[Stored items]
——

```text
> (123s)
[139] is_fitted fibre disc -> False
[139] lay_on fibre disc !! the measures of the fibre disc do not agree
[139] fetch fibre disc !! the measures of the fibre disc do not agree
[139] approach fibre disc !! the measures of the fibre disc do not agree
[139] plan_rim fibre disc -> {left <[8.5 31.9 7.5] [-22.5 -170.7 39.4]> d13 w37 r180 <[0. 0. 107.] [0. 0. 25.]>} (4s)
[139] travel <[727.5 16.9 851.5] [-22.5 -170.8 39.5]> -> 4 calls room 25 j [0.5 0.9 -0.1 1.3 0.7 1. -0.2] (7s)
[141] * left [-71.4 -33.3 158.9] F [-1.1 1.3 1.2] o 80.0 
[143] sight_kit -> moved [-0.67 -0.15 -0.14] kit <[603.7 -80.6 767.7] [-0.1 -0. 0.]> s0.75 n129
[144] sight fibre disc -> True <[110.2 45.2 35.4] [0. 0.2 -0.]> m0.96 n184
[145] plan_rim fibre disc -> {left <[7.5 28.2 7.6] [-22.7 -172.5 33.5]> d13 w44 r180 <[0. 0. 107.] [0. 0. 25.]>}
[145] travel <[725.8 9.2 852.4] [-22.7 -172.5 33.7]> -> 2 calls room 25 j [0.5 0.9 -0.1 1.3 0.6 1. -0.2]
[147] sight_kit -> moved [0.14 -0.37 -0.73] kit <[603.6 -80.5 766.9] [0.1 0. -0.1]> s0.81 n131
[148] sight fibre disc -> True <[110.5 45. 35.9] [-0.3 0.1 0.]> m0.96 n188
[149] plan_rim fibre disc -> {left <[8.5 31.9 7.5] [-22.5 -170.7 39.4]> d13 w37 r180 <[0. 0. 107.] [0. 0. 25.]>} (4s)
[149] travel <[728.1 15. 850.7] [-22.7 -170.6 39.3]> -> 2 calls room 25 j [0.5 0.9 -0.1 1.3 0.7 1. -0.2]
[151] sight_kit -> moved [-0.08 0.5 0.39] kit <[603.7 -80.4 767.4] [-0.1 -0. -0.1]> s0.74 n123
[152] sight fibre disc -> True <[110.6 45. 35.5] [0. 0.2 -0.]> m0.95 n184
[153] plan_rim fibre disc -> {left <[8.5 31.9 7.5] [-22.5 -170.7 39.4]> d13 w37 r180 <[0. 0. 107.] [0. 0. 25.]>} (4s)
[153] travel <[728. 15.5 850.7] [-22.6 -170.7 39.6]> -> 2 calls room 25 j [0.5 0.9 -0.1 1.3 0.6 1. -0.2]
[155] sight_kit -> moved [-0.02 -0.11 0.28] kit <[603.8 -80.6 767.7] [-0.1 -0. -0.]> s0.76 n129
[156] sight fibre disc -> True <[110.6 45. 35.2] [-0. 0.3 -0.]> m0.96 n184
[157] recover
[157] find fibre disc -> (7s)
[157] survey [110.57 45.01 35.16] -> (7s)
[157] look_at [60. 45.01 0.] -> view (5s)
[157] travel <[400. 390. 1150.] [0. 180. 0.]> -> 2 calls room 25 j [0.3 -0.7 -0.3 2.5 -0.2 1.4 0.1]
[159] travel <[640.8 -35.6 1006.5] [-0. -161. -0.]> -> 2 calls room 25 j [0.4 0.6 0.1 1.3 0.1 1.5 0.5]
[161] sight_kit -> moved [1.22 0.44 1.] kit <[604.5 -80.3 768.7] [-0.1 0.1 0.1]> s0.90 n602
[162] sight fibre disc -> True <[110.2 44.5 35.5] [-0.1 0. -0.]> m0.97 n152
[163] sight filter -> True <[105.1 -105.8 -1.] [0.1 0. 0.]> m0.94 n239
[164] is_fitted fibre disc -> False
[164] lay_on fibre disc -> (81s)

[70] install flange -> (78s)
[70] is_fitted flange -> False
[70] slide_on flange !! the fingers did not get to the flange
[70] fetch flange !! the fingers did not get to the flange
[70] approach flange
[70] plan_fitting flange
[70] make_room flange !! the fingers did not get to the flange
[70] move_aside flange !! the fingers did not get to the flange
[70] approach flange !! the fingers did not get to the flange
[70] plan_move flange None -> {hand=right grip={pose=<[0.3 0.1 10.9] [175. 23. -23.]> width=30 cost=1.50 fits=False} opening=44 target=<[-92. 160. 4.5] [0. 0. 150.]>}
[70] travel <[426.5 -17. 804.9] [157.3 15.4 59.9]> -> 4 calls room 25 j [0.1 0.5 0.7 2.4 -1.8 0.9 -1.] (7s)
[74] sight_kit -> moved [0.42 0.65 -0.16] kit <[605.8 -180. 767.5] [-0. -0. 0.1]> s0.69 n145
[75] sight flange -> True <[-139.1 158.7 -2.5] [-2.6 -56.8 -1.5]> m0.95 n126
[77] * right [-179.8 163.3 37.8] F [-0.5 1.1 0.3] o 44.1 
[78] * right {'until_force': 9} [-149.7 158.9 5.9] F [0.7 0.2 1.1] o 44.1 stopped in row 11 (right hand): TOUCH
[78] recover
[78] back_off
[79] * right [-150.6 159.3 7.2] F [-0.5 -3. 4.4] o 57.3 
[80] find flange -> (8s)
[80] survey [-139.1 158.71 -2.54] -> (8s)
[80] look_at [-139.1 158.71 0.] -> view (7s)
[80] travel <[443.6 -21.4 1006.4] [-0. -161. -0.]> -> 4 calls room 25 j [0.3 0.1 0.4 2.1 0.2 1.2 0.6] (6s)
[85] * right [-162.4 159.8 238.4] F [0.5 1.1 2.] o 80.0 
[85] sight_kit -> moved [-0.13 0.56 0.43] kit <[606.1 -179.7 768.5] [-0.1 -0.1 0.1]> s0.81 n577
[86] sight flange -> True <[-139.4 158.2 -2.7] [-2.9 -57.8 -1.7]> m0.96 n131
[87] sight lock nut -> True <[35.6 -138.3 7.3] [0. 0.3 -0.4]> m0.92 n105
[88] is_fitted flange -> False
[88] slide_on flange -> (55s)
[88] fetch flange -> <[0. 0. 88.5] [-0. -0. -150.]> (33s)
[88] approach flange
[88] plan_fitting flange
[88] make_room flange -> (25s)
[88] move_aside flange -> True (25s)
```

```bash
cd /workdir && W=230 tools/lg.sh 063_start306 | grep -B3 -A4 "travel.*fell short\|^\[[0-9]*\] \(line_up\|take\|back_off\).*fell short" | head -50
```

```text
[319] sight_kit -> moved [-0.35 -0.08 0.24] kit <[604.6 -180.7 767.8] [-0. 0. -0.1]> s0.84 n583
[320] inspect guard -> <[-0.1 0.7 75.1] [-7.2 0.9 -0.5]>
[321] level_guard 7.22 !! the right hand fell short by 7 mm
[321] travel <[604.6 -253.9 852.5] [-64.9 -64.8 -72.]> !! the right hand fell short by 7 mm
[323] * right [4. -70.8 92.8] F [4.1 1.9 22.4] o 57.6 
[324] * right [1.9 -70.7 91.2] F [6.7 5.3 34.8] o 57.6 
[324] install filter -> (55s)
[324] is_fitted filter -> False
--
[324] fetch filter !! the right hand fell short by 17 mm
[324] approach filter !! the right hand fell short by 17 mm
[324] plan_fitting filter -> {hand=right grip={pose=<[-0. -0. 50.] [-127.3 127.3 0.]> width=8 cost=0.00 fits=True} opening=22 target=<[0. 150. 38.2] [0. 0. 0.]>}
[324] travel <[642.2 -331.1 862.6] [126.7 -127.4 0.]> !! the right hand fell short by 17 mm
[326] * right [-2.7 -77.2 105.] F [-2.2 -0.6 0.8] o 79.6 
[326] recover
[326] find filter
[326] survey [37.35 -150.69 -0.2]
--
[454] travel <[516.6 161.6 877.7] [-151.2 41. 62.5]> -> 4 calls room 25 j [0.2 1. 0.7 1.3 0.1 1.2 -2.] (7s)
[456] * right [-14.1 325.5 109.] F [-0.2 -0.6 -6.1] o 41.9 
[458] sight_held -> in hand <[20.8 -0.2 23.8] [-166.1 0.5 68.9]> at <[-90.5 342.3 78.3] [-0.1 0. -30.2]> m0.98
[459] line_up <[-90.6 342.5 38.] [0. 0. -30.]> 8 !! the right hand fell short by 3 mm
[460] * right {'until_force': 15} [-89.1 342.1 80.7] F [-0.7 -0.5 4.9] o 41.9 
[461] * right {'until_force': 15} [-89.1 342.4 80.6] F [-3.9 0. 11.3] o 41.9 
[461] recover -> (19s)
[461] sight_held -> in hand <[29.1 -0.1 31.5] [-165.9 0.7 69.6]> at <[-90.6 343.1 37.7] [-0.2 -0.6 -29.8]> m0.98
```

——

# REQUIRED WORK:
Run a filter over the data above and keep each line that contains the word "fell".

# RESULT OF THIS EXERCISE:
cd /workdir && W=230 tools/lg.sh 063_start306 | grep -B3 -A4 "travel.*fell short\|^\[[0-9]*\] \(line_up\|take\|back_off\).*fell short" | head -50
[321] level_guard 7.22 !! the right hand fell short by 7 mm
[321] travel <[604.6 -253.9 852.5] [-64.9 -64.8 -72.]> !! the right hand fell short by 7 mm
[324] fetch filter !! the right hand fell short by 17 mm
[324] approach filter !! the right hand fell short by 17 mm
[324] travel <[642.2 -331.1 862.6] [126.7 -127.4 0.]> !! the right hand fell short by 17 mm
[459] line_up <[-90.6 342.5 38.] [0. 0. -30.]> 8 !! the right hand fell short by 3 mm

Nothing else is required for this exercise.